Too many acres with too many old pulses; it may be time for change

New pea varieties offer advantages for producers, but despite this, farmers have been slow to adopt them.

A 13-year-old variety still dominates the Saskatchewan seeded yellow pea acreage, with CDC Meadow taking up 38 percent of fields. More than 1,000 farmers planted 440,000 acres of the variety last year with an average yield about one tonne per acre.

Laurie Friesen of SaskPulse said a variety of newer choices have been shown to increase yields. CDC Amarillo has been gaining market share, with farmers selecting it for 233,000 acres, taking up about 20 percent of the pea acres. The 2012-released variety offers about a seven percent yield improvement over Meadow.

CDC Inca, a 2015 release, offers 11 percent more than Meadow, similar to AAC Carver, AAC Ardill, CDC Treasure and CDC Saffron.

Larger yields can be garnered from the 2016-released CDC Spectrum, averaging 1,250 kilograms per acre.

The biggest yielder in Saskatchewan, according to Saskatchewan Crop Insurance Corp. was Abarth. There was only 62 SCIC insured growers in the province with about 37,000 acres, however it managed 1,434 kg per acre of yield.

“There are some choices out there. Producers can look at their (provincial crop insurance) guide(s) for the results in their districts to see how they perform,” she said.

Friesen cites CDC Golden, a 17-year-old variety still being planted on more than 60,000 acres and yielding about 855 kg on average.

“It might be time for an upgrade,” she said.

Mila Kyslytsia of seed grower MacDougall Acres near Moose Jaw, Sask., said AAC Chrome offers five percent more yield than Amarillo and out-performed Inca in the same Regina Plains field last season.

Protein is becoming more interesting to yellow pea buyers and both CDC Spectrum and CDC Lewochko scored .5 and .7 percent higher, respectively, than Amarillo.

Lewochko also out-yielded it by four percent and is one of the most resistant to fusarium avenaceum, with similar results to the veteran Meadow in that area.

Green peas aren’t much better when it comes to recent variety adoption. About 20 percent of SCIC reported green pea acres are planted to about 50,000 acres of the 17-year-old CDC Striker variety. With yields of about 1,050 kg, it remains a reliable choice, but well behind 2016’s CDC Spruce and 2017’s CDC Forest, with average yields of over 1,300 kg. Forest is so new that only 680 acres were insured, but over the next seasons the variety will become more available, said Friesen.

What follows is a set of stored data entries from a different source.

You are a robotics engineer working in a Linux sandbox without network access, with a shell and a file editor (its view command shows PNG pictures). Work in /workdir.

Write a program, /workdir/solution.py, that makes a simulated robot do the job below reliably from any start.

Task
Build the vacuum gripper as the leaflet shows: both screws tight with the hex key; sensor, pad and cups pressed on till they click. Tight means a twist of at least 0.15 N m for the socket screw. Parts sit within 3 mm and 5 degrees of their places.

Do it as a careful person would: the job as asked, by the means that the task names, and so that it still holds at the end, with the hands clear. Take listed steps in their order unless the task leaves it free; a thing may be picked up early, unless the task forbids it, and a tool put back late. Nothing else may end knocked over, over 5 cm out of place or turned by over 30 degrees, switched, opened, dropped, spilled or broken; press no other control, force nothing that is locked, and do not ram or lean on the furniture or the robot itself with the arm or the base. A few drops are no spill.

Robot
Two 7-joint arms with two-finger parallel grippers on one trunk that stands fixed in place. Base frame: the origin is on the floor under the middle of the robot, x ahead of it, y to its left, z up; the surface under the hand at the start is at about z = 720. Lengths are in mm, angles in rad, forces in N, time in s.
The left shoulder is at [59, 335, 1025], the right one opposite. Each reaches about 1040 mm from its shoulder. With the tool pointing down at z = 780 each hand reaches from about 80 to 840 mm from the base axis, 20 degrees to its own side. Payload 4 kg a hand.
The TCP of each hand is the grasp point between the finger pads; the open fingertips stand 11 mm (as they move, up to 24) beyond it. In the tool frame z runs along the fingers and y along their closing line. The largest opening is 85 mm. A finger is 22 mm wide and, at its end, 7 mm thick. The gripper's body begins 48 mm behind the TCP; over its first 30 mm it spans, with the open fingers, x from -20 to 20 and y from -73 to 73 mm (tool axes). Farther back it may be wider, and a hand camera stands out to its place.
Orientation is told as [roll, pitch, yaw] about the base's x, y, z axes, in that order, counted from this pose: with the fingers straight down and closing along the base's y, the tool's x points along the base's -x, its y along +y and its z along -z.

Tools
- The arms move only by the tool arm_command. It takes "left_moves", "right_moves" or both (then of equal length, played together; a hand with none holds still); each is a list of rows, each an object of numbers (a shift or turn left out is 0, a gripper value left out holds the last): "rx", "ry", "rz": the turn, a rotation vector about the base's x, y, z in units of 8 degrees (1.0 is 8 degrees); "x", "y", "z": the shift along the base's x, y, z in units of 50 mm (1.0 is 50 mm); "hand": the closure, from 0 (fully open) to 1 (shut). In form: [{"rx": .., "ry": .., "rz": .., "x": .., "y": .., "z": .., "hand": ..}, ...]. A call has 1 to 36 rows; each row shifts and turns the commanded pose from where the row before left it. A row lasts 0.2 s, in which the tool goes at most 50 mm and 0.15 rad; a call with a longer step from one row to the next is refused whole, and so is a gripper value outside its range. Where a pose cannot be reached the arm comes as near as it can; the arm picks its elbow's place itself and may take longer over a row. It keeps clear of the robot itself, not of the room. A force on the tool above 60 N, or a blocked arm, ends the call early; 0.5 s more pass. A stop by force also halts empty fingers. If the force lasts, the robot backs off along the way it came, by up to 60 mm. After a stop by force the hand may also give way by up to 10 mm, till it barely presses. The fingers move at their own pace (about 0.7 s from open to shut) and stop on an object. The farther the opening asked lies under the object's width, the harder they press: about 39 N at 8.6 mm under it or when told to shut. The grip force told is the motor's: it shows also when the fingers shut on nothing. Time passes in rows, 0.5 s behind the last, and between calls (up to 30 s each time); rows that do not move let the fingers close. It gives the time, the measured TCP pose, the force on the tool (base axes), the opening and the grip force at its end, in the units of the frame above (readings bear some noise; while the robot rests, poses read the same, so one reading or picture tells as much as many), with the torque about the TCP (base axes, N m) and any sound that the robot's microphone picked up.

“This is proving to be a very stable, reliable yielder in all areas,” she said during CropSphere meetings in Saskatoon earlier this month, suggesting that not all varieties are so strong in this attribute with trials showing it was the only variety with zero variability from north to south.

Kyslytsia said, “You won’t find it this year, but look for it in 2021. It’s a superstar with 10 to 20 percent more yield than Striker. It is round and smooth, has a good seed coat that is bleach resistant. CDC Limerick is still good, but it’s not Forest,” she said.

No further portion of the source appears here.